Abstract PO008: Stromal Tumor Infiltrating Lymphocytes (sTILs) as a putative prognostic marker to identify a responsive subset of TNBC in an Indian Breast Cancer Cohort

Abstract

Abstract Objectives: Prognostic significance of stromal tumor infiltrating lymphocytes; sTILs is evaluated to identify a responsive subset of TNBC in an Indian cohort of breast cancer patients. Methods: A retrospective cohort of breast cancer patients from a single onco-surgeon breast cancer clinic treated with uniform treatment strategy across is evaluated for sTILs. FFPE tissue of primary tumor of invasive breast carcinoma are collected with ethical approvals. Tumor sections blinded for subtypes are stained with H&E and scored for sTILs by a pathologist following Immuno-Oncology TILs working groups scoring guidelines. Results: Analysis of 144 primary breast tumors for sTILs scores re-enforces significantly higher infiltration in TNBC tumors than HER2+ve and ER+ve tumors. Higher sTILs scores co-relate with gradually incremental pathological response to therapy specifically in TNBC subset and with better disease-free survival outcomes. Within TNBC, older and post-menopausal patients harbor higher scores of sTILs. Conclusion: Despite a small cohort of breast cancer patients, TNBC subtype reflected significantly higher scores of sTILs with better response to therapy and disease-free outcomes as compared to other breast cancer subtypes. A larger number of breast cancer patients from an Indian cohort will strengthen the findings to establish sTILs as a marker to identify a responsive subset of TNBC. Citation Format: Madhura Kulkarni, Pooja M. Vaid, Anirudha Puntambekar Puntambekar, Rituja A. Banale, Ruhi Reddy, Rohini Unde, Namrata Namewar, Devaki Kelkar, L.S. Shashidhara, C.B. Koppiker.

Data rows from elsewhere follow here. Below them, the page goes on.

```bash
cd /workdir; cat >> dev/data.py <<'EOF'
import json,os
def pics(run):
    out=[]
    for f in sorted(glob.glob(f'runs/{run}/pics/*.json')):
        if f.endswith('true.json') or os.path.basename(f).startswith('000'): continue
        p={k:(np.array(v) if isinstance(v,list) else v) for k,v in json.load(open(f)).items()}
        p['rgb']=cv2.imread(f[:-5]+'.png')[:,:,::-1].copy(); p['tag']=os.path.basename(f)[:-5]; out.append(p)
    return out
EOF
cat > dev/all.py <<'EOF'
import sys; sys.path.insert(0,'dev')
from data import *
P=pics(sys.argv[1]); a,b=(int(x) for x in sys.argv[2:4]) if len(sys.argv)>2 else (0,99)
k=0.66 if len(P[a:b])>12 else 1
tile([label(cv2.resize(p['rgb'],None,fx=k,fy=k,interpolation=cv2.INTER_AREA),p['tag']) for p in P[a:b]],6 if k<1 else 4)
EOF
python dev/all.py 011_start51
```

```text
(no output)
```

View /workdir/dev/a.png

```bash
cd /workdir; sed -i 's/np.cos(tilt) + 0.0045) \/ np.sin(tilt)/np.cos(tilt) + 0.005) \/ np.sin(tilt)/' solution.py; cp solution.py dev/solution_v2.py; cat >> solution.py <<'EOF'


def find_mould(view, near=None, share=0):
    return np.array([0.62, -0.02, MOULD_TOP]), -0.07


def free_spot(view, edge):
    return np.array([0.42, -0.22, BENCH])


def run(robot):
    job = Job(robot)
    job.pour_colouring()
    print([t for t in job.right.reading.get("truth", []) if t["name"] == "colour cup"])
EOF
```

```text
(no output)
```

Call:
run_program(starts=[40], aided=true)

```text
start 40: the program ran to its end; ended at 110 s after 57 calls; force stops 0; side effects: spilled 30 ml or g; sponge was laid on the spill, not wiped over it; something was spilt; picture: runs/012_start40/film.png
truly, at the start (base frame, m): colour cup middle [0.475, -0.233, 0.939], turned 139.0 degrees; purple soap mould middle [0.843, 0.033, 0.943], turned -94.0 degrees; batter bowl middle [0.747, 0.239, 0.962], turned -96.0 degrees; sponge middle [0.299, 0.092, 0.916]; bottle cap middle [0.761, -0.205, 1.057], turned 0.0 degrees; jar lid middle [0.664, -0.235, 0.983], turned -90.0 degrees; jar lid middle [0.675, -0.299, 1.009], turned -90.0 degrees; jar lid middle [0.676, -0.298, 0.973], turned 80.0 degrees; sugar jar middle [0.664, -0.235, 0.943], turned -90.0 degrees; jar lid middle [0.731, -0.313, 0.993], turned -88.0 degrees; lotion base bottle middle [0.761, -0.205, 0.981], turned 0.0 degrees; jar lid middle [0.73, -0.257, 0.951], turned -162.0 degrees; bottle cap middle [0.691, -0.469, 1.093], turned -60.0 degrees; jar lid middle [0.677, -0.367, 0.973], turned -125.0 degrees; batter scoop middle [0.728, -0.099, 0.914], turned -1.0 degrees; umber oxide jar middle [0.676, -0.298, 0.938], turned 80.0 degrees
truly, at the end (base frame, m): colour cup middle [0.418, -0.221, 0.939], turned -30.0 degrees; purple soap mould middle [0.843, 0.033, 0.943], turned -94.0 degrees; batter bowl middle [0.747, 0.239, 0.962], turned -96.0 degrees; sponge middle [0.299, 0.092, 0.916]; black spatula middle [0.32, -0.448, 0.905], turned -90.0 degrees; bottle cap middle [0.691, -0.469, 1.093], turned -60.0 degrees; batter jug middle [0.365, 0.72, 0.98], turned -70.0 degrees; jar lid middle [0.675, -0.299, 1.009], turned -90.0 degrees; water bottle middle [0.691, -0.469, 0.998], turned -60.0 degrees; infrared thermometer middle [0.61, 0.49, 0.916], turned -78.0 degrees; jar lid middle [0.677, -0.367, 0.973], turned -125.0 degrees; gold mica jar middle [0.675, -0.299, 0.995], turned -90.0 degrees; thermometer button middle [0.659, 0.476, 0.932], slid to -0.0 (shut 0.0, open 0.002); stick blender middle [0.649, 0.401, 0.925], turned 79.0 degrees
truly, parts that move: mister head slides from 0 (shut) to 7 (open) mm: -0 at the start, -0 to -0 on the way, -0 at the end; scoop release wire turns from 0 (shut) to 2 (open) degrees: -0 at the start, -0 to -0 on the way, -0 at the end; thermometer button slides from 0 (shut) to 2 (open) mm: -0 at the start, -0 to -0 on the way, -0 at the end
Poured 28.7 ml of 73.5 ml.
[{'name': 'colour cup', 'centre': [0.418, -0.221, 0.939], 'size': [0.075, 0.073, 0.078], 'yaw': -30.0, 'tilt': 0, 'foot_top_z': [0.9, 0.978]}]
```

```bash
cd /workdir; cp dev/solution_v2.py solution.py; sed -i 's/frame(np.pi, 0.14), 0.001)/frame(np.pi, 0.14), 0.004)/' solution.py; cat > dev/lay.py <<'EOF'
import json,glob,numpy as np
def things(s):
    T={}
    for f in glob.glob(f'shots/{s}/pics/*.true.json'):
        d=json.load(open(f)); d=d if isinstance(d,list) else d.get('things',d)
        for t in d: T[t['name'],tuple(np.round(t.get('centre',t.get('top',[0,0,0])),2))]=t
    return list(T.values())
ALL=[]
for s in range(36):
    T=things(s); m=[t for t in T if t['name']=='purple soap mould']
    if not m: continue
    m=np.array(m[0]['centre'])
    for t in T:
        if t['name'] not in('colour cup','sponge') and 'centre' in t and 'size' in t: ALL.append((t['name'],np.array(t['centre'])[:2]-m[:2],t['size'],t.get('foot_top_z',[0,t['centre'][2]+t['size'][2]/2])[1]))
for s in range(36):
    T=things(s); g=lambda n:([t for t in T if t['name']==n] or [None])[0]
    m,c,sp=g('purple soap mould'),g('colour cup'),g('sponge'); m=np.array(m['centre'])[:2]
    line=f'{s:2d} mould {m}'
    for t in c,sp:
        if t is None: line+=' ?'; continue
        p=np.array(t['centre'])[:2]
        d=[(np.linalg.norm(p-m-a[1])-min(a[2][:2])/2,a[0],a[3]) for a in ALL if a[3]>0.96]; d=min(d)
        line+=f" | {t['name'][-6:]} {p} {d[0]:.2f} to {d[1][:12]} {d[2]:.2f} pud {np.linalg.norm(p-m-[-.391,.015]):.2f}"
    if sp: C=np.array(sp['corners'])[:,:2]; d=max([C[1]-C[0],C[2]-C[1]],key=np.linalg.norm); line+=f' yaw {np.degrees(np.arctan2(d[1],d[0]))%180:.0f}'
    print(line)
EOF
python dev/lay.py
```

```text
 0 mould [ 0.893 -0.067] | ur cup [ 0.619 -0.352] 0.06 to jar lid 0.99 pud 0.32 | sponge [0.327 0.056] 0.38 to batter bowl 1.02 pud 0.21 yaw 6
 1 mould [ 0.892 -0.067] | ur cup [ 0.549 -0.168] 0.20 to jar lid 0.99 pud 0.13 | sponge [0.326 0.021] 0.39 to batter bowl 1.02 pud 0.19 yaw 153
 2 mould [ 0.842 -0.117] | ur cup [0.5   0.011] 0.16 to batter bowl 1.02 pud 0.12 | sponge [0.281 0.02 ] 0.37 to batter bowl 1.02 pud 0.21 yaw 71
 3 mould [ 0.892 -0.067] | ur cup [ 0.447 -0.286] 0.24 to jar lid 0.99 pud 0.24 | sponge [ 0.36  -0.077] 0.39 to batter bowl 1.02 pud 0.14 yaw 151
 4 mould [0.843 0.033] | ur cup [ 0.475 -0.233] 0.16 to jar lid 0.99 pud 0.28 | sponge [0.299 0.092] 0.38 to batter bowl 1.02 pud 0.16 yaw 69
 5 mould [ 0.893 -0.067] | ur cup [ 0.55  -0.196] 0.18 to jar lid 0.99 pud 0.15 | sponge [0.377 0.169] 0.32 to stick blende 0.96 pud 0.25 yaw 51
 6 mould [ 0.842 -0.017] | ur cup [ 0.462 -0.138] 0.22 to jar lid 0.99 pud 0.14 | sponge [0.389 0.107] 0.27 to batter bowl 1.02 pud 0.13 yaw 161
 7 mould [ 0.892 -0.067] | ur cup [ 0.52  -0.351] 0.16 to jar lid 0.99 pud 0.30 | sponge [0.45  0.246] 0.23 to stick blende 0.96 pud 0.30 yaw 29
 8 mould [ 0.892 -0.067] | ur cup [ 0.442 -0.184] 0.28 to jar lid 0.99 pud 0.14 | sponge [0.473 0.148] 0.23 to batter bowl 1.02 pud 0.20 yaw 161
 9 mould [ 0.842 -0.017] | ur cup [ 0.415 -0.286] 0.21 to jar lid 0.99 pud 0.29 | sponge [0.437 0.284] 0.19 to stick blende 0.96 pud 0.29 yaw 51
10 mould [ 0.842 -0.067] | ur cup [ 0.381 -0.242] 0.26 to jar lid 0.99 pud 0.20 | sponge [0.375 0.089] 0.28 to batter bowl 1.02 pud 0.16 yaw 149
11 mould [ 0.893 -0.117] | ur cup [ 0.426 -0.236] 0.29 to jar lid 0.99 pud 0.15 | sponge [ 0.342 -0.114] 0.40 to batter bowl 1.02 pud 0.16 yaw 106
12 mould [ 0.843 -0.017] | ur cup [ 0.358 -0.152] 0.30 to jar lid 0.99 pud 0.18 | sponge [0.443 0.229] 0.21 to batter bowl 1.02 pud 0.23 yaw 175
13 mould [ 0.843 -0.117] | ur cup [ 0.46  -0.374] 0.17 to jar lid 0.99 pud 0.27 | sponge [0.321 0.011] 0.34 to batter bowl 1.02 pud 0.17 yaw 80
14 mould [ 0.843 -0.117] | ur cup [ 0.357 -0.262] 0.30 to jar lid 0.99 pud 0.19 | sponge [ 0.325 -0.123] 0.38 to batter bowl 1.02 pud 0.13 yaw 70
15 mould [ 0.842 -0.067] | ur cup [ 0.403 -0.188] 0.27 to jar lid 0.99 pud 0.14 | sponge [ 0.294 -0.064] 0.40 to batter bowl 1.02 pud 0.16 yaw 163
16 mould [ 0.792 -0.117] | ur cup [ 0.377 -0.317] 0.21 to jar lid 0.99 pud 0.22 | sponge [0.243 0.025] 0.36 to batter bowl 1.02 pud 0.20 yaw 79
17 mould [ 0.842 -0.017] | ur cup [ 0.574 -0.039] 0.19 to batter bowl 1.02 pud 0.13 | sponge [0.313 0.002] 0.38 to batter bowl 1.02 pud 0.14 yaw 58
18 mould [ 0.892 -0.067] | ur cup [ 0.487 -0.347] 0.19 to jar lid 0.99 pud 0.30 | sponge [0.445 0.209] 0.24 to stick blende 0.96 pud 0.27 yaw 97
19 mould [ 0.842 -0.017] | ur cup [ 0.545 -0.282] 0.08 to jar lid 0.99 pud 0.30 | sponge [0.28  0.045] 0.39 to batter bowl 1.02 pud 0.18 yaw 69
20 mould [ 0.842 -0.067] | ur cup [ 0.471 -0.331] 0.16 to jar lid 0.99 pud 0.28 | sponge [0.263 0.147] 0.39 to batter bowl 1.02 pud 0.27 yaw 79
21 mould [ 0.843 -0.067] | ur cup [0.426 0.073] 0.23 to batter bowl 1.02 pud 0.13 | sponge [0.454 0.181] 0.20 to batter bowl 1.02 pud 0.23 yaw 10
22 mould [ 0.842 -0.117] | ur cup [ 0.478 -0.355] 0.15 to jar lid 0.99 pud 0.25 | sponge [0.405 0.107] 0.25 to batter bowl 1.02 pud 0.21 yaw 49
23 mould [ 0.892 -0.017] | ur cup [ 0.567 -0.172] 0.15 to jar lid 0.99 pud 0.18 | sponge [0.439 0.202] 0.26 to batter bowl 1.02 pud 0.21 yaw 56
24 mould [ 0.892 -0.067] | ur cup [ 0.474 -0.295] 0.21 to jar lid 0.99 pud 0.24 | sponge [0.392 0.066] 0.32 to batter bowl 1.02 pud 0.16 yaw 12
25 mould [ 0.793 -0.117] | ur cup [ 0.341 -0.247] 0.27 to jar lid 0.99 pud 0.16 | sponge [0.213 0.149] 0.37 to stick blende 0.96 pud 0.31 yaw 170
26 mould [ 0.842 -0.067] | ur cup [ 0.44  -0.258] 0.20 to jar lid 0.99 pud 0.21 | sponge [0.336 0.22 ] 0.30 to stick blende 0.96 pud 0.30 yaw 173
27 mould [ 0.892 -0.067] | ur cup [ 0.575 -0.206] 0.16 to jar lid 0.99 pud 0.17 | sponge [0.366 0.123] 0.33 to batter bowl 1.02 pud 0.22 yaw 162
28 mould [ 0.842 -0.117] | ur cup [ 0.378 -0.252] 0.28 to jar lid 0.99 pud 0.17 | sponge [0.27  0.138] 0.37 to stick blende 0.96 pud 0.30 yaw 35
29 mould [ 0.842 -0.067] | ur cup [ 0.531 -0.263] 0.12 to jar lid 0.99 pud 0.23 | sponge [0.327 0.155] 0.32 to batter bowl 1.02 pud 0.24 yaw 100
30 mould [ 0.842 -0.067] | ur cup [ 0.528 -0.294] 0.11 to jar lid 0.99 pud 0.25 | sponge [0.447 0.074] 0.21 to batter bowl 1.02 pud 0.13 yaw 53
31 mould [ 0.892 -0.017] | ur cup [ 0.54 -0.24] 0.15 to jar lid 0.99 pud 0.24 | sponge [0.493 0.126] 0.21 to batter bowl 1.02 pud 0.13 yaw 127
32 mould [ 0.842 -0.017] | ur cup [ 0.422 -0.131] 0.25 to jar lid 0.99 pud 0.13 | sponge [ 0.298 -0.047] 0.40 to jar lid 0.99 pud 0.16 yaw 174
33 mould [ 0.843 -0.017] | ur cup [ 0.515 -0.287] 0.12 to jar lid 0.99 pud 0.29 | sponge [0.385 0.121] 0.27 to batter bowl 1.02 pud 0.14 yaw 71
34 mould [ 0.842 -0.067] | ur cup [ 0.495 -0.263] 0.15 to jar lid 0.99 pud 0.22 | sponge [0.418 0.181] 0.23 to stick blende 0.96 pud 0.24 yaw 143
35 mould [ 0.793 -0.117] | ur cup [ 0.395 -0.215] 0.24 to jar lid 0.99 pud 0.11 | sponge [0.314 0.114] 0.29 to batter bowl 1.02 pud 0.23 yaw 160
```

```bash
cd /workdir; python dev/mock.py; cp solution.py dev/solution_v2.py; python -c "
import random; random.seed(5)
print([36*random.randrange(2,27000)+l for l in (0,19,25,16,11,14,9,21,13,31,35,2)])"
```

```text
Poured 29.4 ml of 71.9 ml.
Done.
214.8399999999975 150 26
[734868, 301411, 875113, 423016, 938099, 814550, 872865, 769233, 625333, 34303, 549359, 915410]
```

Stromal Tumor Infiltrating Lymphocytes (sTILs) as a putative prognostic marker to identify a responsive subset of TNBC in an Indian Breast Cancer Cohort [abstract]. In: Proceedings of the AACR Virtual Special Conference on the Evolving Tumor Microenvironment in Cancer Progression: Mechanisms and Emerging Therapeutic Opportunities; in association with the Tumor Microenvironment (TME) Working Group; 2021 Jan 11-12. Philadelphia (PA): AACR; Cancer Res 2021;81(5 Suppl):Abstract nr PO008.